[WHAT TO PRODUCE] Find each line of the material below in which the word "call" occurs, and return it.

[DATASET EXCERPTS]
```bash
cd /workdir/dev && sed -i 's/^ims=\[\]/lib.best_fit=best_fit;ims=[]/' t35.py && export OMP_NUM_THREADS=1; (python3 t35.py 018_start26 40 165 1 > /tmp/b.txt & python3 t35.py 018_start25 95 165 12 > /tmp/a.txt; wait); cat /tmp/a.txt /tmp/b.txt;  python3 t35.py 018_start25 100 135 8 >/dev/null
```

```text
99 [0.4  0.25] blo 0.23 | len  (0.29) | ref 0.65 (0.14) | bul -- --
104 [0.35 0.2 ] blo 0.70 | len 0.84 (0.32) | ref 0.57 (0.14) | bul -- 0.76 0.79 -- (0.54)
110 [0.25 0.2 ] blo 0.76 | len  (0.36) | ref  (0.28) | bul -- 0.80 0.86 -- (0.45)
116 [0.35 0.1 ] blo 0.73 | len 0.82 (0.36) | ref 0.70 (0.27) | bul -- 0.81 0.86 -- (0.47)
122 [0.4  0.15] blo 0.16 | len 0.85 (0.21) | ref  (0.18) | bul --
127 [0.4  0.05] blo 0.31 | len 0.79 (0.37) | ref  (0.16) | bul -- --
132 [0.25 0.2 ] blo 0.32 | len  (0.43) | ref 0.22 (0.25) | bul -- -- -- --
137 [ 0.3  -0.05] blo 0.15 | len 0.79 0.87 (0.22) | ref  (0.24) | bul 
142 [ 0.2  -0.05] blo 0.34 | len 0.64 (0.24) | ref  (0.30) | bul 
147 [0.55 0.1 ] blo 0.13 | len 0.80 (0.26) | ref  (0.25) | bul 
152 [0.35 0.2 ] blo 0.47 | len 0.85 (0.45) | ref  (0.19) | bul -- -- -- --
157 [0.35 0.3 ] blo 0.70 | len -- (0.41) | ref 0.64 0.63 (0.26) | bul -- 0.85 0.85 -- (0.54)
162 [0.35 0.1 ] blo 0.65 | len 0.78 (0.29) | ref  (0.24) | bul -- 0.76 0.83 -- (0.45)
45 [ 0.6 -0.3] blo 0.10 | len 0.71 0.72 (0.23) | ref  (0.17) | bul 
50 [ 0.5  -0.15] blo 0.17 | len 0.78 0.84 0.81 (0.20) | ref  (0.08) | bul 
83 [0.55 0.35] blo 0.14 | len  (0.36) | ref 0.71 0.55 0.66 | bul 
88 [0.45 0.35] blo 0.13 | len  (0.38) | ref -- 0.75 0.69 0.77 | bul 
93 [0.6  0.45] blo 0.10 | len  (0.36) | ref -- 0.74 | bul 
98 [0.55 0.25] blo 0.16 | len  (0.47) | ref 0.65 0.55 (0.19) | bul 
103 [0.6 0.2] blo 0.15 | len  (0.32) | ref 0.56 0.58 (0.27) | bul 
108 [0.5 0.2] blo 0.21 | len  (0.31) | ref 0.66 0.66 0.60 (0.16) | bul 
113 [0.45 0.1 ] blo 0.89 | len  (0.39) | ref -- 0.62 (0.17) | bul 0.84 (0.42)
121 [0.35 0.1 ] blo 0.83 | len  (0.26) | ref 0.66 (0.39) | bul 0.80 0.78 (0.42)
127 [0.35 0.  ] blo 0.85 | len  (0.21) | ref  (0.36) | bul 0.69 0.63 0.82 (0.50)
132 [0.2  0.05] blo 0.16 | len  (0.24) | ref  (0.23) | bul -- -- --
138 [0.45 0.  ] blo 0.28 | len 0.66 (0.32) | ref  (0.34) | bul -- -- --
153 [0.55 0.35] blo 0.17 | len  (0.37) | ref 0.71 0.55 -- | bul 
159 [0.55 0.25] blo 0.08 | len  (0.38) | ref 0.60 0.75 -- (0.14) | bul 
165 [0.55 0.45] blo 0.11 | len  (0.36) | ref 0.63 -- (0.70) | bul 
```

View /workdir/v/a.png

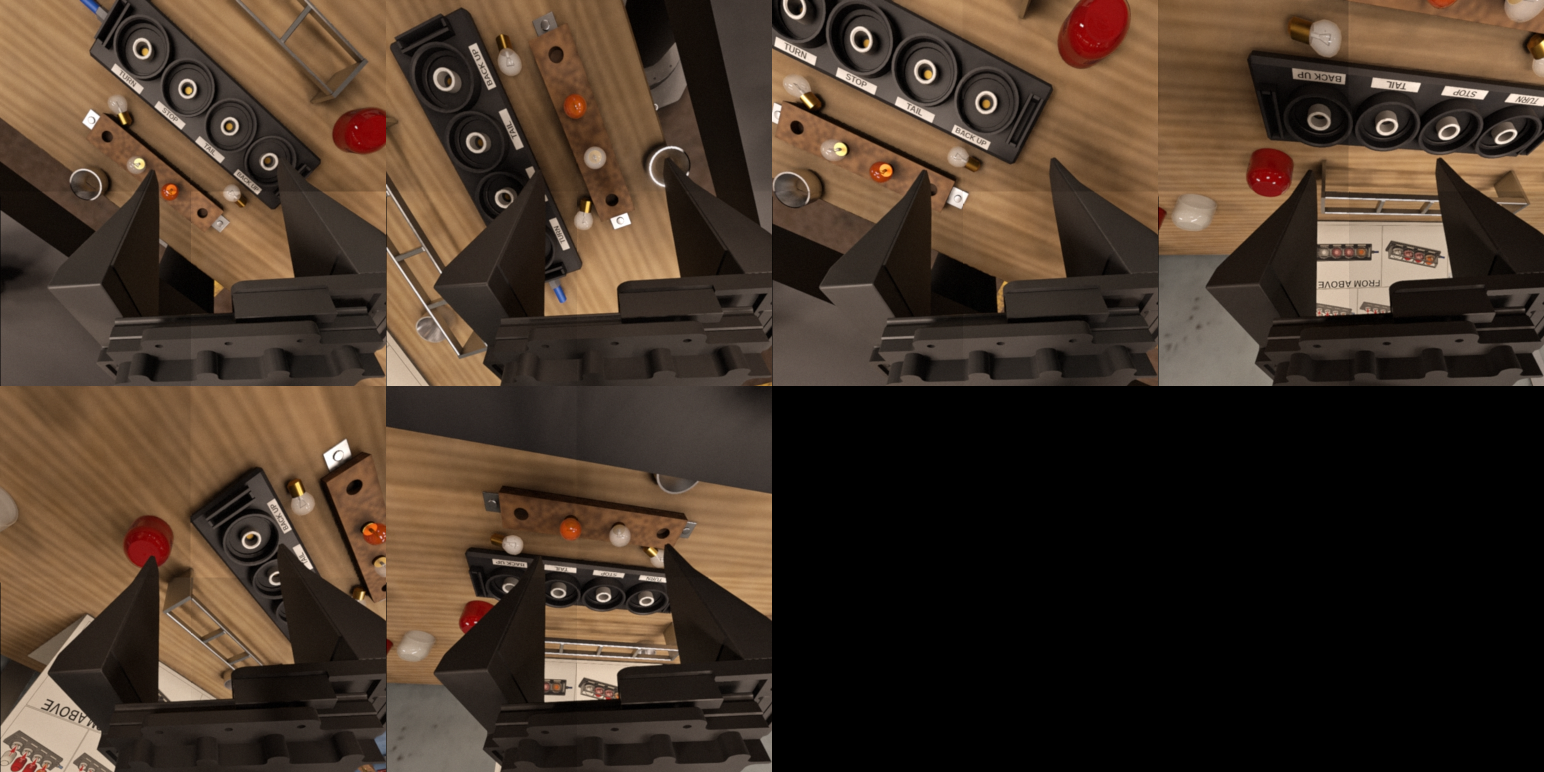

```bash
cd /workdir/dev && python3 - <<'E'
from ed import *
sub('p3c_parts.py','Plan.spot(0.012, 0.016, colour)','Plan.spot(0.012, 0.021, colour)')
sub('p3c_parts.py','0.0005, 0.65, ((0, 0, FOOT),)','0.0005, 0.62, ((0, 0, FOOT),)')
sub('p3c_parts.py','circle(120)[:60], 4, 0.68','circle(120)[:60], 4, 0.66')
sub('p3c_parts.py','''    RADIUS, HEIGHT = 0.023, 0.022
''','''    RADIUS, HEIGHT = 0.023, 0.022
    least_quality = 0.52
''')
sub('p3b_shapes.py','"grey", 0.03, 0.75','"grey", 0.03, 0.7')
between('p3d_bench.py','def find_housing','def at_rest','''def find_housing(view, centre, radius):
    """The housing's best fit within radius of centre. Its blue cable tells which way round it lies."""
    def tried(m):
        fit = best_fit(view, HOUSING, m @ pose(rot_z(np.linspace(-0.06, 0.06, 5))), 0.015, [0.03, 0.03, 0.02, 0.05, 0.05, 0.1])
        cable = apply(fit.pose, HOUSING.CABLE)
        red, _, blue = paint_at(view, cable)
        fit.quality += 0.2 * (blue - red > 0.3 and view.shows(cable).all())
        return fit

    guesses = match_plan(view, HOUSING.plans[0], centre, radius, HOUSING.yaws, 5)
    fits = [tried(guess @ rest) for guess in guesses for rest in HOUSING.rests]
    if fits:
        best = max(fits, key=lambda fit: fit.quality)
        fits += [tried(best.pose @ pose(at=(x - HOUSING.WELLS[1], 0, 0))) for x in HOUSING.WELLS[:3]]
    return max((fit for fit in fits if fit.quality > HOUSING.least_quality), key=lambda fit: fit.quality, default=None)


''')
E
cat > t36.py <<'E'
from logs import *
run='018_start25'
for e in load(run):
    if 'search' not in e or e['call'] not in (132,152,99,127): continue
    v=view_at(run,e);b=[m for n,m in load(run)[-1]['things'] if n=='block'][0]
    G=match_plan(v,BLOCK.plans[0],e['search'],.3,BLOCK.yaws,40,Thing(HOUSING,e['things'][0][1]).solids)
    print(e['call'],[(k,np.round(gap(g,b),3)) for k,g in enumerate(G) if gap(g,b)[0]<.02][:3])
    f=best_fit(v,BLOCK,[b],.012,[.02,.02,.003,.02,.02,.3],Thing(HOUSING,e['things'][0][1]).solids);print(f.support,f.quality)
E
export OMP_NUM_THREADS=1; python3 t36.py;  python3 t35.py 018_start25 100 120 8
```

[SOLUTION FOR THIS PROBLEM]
    if 'search' not in e or e['call'] not in (132,152,99,127): continue
    print(e['call'],[(k,np.round(gap(g,b),3)) for k,g in enumerate(G) if gap(g,b)[0]<.02][:3])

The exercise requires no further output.